News Briefs | In Memoriam: Ved Mehta (1934-2021)
Exile and the Kingdom
The writer who famously took India to America was his own biggest story
Sudeep Paul
Sudeep Paul
15 Jan, 2021
Ved Mehta (1934-2021) (Illustration: Saurabh Singh)
WE BEGIN TO SEE when we can no longer see. That’s more of a truism than learning to hear after we lose our hearing. Yet, to be robbed of one of the senses is to experience all the others sharpened. Why else would history abound with blind seers? Ved Mehta, who died in New York on January 9th at 86, had been blind almost his whole life, having lost his eyesight in early childhood. Born to a fairly affluent family in Lahore, he could travel continents. And become an expatriate at an early age and subsequently an exile. Although ‘exile’ comes straight off the title of his autobiography series published over three decades, one is uncomfortable using the word as label for a man who felt at home everywhere and nowhere.
So what was Mehta in exile from? Perhaps the answer that comes nearest the mark is: himself.
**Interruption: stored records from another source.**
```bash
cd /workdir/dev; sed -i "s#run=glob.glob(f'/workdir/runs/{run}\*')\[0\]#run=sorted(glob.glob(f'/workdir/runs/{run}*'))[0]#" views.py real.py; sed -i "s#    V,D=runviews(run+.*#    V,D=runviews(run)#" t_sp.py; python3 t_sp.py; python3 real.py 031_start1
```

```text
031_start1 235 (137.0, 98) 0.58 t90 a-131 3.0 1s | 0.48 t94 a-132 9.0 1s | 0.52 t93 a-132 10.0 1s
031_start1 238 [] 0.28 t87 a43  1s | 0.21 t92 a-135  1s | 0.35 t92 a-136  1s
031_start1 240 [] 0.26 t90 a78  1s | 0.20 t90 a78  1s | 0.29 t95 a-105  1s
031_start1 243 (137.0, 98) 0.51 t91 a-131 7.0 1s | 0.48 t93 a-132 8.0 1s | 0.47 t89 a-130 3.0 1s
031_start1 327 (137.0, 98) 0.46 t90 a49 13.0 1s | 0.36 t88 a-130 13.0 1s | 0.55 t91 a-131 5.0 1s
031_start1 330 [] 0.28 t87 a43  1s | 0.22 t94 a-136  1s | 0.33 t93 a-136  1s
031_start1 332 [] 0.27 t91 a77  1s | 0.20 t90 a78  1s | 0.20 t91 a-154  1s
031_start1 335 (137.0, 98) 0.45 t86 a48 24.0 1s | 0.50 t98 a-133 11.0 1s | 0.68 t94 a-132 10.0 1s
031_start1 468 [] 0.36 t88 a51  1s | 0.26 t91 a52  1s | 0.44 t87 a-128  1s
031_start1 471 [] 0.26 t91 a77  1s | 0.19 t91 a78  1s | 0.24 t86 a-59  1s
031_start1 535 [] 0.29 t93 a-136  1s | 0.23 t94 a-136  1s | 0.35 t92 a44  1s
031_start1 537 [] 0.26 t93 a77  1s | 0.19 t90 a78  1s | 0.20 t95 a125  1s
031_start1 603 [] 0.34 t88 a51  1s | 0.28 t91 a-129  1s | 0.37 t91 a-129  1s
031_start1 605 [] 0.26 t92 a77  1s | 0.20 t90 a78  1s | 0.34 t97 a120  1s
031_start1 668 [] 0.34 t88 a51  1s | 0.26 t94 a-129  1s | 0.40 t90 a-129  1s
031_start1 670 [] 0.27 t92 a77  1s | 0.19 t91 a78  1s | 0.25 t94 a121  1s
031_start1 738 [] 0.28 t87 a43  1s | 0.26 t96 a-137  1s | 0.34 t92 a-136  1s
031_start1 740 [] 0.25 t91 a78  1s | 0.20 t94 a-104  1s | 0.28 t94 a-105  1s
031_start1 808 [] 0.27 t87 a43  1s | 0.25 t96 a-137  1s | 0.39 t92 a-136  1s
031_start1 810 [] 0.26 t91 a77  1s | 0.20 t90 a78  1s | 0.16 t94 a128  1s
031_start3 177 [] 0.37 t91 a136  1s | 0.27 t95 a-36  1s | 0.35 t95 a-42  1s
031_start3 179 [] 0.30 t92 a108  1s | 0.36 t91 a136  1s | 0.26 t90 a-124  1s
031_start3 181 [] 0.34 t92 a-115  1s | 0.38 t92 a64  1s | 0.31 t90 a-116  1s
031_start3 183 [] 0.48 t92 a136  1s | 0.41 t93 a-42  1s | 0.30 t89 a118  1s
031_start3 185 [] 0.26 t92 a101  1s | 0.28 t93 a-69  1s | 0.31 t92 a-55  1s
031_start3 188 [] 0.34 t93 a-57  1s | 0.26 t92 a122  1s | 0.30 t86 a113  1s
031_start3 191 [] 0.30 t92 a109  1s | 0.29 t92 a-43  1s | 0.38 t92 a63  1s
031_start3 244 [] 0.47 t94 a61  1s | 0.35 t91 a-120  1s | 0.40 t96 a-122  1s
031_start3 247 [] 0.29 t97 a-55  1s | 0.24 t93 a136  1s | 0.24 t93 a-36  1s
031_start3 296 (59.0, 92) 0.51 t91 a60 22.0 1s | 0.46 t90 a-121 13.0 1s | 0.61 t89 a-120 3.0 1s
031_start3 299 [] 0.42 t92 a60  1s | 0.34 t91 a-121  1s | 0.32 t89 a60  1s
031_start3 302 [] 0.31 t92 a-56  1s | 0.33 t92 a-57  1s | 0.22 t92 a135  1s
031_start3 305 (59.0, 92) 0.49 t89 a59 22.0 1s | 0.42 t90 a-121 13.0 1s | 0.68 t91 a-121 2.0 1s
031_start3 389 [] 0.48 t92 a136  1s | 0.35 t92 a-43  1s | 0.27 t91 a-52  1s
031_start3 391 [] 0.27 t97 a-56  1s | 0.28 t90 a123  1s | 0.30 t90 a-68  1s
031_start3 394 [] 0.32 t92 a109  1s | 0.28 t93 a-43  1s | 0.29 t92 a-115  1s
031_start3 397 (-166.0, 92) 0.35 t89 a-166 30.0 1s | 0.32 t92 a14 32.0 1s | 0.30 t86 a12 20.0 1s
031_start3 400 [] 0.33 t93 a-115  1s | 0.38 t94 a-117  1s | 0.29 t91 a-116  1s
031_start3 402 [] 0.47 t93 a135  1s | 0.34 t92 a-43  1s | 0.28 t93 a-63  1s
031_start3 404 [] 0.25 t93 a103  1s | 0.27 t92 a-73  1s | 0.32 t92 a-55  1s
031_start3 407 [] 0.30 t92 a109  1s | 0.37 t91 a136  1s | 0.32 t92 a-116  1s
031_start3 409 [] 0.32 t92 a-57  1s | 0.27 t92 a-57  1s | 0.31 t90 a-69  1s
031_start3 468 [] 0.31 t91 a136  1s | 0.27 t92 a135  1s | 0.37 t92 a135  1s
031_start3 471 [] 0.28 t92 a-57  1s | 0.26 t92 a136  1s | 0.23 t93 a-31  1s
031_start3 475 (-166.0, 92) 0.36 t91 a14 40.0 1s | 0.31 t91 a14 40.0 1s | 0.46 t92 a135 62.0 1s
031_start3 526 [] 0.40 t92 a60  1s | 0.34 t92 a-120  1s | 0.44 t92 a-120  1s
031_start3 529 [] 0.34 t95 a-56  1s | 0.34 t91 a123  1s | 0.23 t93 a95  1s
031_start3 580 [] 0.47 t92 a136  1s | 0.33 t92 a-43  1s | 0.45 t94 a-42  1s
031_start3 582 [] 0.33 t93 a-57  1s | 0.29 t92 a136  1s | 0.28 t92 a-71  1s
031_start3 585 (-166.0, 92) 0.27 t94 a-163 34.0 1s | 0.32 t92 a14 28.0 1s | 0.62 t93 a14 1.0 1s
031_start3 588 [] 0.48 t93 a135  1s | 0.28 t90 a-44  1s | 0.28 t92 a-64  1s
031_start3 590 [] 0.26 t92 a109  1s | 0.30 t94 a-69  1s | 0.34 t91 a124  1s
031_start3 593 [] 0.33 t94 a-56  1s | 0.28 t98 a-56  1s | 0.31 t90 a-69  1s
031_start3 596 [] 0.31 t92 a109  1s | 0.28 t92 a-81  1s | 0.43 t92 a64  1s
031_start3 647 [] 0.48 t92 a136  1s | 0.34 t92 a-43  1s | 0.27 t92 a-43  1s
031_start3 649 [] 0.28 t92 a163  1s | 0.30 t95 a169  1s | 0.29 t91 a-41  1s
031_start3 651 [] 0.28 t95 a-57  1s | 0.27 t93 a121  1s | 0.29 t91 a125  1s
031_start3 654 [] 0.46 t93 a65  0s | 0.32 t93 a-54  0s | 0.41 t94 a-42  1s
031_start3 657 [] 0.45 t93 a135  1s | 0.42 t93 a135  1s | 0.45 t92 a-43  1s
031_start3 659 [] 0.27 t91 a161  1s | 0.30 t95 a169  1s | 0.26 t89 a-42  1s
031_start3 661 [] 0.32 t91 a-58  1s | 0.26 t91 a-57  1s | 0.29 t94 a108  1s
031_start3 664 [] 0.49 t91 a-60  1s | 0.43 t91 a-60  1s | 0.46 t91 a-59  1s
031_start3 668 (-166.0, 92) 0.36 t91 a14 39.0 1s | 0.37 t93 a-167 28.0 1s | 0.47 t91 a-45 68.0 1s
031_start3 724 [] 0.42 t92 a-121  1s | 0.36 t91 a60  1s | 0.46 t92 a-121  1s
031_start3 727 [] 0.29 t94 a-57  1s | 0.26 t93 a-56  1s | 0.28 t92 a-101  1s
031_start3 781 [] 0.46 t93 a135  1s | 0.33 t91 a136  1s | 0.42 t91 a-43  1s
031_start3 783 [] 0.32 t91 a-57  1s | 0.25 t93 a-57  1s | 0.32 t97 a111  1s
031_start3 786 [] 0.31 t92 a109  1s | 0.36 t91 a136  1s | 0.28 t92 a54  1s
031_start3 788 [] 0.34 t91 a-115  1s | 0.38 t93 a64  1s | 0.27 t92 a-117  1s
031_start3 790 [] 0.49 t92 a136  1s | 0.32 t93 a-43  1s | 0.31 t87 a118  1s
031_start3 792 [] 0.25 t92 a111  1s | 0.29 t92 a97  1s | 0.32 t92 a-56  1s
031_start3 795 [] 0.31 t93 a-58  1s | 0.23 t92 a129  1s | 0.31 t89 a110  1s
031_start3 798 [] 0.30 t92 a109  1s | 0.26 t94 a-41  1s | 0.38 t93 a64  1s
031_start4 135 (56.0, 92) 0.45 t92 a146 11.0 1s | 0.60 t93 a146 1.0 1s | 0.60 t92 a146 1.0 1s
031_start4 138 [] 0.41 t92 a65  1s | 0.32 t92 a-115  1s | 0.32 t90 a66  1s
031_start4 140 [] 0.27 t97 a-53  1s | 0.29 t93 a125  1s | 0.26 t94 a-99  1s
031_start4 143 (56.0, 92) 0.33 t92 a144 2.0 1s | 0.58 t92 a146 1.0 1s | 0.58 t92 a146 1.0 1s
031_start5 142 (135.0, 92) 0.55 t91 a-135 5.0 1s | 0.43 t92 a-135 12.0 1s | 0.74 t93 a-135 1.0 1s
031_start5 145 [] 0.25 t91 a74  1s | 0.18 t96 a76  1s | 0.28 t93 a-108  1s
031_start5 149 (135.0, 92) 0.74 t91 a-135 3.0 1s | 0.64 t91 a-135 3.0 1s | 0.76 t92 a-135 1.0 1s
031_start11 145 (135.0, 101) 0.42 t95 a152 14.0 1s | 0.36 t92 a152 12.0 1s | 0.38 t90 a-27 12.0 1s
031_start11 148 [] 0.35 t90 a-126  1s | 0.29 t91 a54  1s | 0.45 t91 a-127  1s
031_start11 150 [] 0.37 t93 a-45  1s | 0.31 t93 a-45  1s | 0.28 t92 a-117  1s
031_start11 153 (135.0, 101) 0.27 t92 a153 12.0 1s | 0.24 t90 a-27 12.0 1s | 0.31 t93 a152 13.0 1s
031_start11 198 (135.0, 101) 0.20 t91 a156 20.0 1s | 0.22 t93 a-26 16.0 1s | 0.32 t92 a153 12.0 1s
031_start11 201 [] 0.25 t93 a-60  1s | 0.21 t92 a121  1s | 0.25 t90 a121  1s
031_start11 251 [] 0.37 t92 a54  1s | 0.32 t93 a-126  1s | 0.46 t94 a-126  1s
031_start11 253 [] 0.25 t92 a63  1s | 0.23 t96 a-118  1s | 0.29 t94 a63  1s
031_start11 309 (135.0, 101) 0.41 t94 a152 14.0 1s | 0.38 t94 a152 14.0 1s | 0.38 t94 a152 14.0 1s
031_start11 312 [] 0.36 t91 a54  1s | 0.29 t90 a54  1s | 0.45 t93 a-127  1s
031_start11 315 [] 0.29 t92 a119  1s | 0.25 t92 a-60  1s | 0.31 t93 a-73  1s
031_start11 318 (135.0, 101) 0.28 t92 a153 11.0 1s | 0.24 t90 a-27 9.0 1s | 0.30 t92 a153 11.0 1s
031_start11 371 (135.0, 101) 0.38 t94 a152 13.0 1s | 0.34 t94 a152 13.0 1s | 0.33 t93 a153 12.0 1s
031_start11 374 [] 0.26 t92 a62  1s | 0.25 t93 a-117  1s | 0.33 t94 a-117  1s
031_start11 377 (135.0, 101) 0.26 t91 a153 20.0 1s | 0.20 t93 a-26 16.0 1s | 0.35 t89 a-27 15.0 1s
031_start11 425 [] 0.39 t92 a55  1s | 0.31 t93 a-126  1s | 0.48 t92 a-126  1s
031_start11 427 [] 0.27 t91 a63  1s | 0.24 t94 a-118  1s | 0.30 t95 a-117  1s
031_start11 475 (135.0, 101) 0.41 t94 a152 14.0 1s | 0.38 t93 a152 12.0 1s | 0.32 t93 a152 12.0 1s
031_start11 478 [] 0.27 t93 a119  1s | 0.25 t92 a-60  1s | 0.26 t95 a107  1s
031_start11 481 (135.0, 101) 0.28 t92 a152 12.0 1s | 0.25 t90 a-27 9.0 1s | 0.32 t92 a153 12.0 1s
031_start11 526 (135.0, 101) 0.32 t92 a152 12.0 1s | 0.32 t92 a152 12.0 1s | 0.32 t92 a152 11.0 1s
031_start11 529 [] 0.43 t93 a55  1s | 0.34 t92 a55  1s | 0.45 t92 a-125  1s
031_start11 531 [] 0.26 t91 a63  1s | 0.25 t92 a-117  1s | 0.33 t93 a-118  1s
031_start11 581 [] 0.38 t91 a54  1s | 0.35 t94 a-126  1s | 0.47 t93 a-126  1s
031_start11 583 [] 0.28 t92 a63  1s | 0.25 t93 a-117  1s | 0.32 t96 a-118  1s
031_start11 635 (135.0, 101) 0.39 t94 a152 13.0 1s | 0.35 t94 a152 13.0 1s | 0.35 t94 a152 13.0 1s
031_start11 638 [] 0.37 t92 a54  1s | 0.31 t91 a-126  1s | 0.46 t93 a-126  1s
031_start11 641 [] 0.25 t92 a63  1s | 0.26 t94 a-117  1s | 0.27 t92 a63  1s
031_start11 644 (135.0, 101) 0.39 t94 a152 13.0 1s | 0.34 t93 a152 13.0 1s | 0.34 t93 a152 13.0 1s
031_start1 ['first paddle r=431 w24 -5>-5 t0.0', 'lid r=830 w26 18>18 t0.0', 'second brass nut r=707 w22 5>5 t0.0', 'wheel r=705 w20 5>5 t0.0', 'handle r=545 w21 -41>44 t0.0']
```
And perhaps for that very reason, he remained his most important subject, no matter what and where he wrote. That is not to commit sacrilege by taking anything away from Mehta’s gamut of works about his country—or countries—and the world around him. In fact, the finest wonder of his writing is his descriptive acumen. More precisely, its ability to consistently describe what only an excellent pair of eyes could see and a sharp mind observe, preserve and process.
It was in many ways a matter of chance. Mehta became known as the writer who took India to the Americans because of his three-decade-plus career as a staff writer for The New Yorker, a position he could not have landed and held without William Shawn. Shawn is on record for pronouncing one of the best-known clichés about his protégé’s skill: Mehta “writes about serious matters without solemnity, about scholarly matters without pedantry, about abstruse matters without obscurity.”
Mehta travelled, and he wrote. His most cited efforts would be his navigations through the history of India as it had happened and continued to happen. He wrote about walking Indian streets, Gandhi and whatever lay in his path and whoever caught his fancy. Thus he built a reputation as a profiler. His sharpness as an interviewer added to his growing weight at the New Yorker. But as usually happens when a disability lies, or is perceived to lie, at the heart of brilliance—or when brilliance is despite the disability or even the result of it—that subjectivity conditioned the world according to Mehta. His blindness remained his profoundest study.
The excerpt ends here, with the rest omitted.